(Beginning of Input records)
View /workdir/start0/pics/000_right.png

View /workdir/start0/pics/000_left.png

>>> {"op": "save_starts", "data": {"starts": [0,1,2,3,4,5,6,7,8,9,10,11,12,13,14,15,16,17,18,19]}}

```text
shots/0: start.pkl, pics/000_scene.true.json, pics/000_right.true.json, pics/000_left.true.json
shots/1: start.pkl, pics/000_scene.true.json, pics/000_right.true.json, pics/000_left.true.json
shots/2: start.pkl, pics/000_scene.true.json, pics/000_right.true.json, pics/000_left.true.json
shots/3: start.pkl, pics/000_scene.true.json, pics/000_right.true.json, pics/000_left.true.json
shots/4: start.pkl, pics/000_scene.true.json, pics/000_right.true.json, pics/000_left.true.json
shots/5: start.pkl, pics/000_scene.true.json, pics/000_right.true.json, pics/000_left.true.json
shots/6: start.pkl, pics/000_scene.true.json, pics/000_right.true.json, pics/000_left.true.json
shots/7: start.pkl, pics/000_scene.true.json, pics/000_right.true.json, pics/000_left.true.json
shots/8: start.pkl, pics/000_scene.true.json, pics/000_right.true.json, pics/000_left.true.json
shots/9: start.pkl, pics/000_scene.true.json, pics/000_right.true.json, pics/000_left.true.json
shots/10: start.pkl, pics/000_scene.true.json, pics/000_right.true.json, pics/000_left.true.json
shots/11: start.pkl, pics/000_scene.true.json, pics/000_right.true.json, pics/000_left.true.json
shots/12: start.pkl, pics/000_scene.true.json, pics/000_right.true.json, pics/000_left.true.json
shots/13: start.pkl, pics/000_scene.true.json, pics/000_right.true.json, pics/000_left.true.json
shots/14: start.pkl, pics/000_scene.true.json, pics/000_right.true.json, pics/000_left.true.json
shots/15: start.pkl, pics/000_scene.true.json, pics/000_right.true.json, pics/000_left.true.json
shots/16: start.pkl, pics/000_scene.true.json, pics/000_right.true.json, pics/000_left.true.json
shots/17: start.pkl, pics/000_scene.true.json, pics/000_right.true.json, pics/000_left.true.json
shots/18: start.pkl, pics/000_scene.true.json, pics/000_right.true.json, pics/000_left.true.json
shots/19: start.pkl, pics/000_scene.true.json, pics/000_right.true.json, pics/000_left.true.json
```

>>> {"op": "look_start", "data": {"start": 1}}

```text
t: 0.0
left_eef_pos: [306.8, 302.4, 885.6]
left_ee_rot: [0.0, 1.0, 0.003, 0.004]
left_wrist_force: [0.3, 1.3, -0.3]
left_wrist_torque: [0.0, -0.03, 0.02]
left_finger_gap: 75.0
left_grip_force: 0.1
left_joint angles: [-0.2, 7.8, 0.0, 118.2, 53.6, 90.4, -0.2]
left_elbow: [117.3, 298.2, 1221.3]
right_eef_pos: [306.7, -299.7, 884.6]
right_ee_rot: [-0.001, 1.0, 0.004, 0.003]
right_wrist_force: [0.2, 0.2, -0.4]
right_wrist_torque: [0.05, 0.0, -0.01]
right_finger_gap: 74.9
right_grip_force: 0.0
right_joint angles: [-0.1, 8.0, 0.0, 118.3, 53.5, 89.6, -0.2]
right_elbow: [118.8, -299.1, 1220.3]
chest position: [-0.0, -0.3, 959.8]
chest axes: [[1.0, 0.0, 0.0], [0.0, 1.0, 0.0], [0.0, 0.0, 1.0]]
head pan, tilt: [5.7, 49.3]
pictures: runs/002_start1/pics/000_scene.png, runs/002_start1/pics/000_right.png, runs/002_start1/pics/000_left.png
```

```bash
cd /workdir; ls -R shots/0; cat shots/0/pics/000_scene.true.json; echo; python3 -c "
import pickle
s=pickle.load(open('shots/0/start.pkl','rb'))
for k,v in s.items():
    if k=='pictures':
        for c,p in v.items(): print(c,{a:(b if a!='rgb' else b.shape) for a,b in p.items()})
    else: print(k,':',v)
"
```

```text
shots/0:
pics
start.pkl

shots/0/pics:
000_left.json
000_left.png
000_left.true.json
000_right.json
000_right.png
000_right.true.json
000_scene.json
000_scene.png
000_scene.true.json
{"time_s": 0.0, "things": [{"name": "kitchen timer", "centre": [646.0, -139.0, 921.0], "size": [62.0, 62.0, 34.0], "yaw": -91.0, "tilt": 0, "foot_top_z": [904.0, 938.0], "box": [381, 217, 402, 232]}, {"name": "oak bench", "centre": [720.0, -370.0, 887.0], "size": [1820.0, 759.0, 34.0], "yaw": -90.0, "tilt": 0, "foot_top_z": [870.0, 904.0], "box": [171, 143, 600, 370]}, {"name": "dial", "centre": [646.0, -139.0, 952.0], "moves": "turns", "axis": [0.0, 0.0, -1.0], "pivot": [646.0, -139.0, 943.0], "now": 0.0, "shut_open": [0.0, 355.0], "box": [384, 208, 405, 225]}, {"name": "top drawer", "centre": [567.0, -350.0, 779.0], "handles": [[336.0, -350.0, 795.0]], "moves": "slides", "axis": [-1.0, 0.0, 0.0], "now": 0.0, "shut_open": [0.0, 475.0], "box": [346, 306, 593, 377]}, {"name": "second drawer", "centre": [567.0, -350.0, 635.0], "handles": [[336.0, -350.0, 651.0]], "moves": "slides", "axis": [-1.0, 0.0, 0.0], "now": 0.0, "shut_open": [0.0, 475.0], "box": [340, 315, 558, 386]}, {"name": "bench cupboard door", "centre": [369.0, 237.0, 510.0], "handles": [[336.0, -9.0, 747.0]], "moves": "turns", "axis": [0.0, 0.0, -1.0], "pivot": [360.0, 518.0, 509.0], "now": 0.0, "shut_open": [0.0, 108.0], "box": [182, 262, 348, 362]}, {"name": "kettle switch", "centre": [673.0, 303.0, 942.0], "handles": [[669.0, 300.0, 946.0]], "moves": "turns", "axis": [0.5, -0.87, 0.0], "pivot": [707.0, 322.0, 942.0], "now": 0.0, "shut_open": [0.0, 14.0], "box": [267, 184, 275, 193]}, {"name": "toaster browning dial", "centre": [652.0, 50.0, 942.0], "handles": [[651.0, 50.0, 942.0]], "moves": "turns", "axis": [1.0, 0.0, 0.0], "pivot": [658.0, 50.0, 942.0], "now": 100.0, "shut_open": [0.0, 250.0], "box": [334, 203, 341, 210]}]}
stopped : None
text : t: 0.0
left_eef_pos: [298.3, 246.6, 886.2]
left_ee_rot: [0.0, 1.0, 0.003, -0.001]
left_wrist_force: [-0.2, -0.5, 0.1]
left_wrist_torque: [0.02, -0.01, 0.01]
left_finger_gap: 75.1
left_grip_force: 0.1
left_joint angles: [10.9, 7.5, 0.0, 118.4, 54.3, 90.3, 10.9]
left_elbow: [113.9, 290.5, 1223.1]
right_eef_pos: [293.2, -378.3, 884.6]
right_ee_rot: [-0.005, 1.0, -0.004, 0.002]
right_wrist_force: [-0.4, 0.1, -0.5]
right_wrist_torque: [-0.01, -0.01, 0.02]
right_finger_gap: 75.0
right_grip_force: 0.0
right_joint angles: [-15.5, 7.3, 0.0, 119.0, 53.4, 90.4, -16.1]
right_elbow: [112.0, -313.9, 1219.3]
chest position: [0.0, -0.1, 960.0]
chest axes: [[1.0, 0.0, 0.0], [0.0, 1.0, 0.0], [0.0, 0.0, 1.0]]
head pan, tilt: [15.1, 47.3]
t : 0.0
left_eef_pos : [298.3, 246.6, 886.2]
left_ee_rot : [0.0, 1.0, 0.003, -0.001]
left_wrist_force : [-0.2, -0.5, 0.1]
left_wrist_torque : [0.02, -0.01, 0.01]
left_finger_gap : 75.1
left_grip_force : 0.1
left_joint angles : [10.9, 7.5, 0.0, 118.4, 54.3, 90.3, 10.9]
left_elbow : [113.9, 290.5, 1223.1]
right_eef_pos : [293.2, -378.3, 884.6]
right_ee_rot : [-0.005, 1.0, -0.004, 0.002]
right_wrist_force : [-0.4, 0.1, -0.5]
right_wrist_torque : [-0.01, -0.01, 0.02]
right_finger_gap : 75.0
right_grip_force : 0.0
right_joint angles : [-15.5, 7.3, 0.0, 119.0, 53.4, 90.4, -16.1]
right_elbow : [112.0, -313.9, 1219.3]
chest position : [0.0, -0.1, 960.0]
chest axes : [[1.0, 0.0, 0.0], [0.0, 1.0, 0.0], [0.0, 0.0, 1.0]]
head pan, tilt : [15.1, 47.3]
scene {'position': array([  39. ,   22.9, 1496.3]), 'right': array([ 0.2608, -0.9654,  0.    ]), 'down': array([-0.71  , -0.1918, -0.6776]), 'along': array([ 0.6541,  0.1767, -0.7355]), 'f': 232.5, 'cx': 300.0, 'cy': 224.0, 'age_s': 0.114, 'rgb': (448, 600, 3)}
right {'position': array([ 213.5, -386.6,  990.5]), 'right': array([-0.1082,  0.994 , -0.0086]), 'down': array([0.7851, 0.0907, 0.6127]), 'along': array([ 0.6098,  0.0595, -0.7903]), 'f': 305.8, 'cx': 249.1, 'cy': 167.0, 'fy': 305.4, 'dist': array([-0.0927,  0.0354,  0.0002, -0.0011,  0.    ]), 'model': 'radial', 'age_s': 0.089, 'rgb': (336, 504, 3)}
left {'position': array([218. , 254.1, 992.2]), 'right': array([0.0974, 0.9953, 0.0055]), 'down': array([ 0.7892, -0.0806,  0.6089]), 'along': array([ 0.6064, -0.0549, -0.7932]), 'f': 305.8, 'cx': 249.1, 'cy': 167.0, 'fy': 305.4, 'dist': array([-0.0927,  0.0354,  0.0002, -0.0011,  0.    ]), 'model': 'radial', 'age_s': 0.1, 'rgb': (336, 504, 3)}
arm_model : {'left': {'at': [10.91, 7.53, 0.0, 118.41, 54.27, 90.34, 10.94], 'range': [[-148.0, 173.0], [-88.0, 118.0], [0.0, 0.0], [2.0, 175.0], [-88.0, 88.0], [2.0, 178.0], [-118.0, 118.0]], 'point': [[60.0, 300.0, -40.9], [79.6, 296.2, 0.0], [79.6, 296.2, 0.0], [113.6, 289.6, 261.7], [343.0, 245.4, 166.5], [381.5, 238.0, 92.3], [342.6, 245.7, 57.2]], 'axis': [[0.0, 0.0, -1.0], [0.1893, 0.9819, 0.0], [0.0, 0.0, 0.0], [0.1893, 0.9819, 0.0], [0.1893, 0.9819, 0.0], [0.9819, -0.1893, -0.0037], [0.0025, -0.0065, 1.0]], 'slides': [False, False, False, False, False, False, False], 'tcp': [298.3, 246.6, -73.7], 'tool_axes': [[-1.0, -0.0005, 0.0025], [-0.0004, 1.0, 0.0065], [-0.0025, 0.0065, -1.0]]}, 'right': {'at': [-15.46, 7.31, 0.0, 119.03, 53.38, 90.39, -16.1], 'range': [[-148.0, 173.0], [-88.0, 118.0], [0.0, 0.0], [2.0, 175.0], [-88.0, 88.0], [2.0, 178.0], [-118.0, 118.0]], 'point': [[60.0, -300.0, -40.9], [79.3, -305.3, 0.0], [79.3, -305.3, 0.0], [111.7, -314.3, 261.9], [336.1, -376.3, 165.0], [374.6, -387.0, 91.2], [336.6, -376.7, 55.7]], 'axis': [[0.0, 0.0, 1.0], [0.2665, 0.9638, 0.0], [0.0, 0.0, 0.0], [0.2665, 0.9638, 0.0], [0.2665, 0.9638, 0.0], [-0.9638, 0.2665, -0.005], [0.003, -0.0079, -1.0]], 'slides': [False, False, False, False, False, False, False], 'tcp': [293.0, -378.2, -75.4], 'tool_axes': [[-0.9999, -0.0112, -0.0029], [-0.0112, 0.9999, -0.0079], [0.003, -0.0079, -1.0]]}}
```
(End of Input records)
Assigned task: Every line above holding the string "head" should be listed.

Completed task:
head pan, tilt: [5.7, 49.3]
head pan, tilt: [15.1, 47.3]
head pan, tilt : [15.1, 47.3]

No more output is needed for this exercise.